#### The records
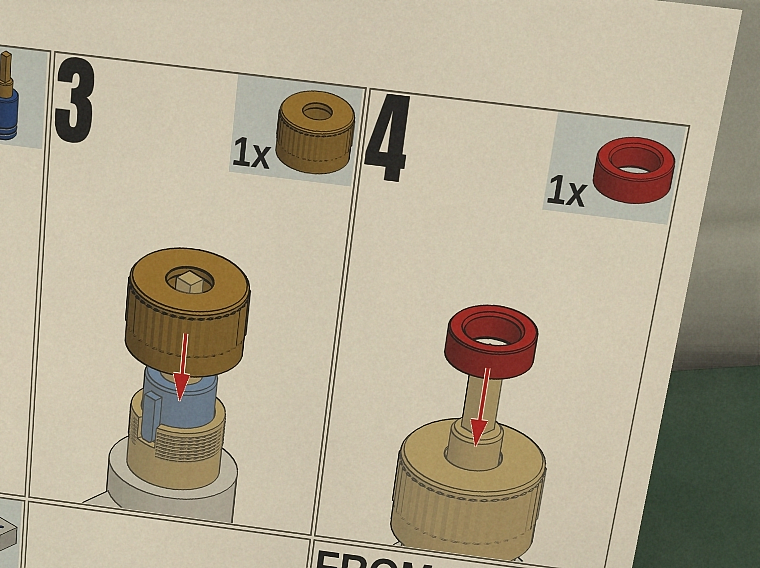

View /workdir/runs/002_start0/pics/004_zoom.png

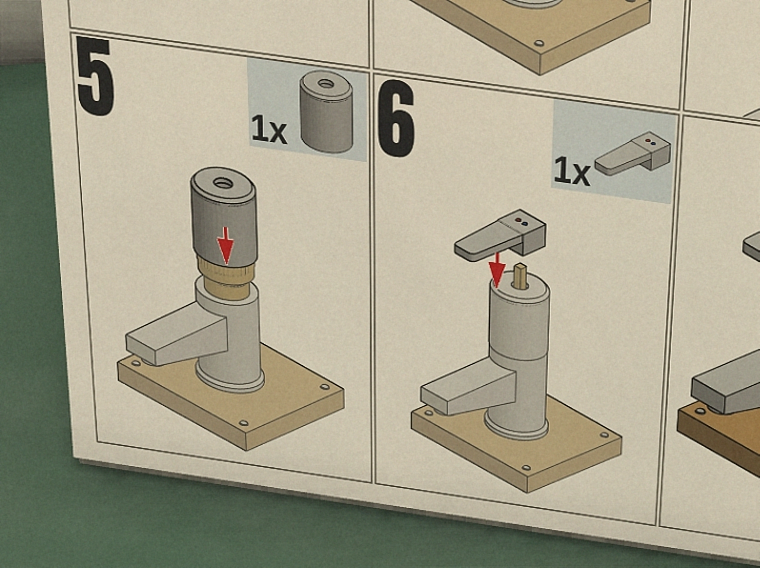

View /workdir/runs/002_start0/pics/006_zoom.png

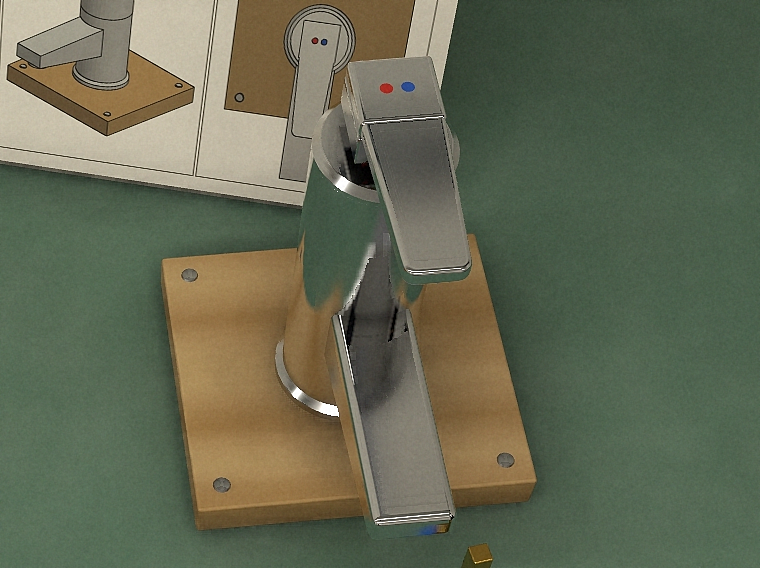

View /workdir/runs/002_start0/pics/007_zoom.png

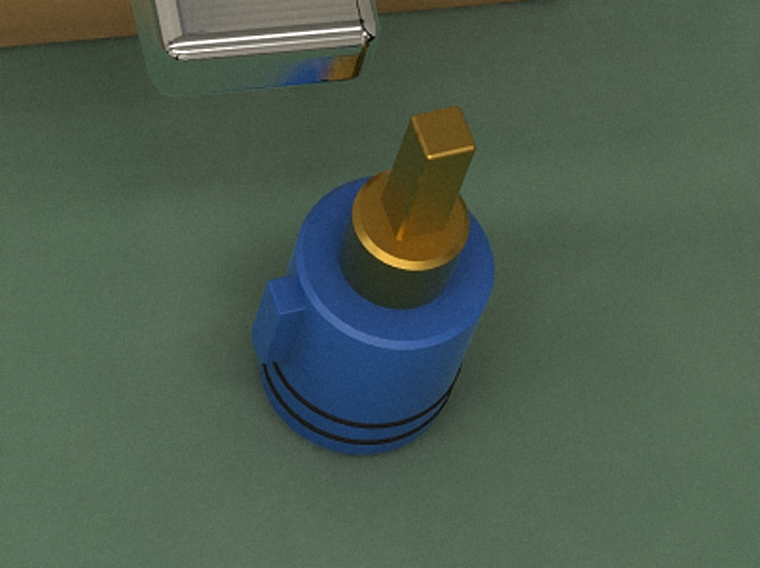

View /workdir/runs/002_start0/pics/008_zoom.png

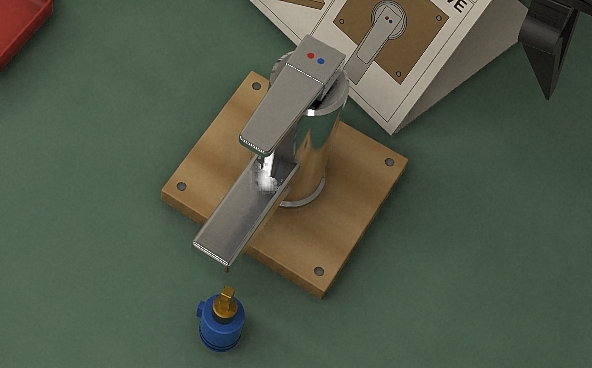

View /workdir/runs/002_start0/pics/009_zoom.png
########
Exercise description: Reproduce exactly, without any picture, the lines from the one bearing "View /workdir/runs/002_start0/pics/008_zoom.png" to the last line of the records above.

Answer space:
View /workdir/runs/002_start0/pics/008_zoom.png


View /workdir/runs/002_start0/pics/009_zoom.png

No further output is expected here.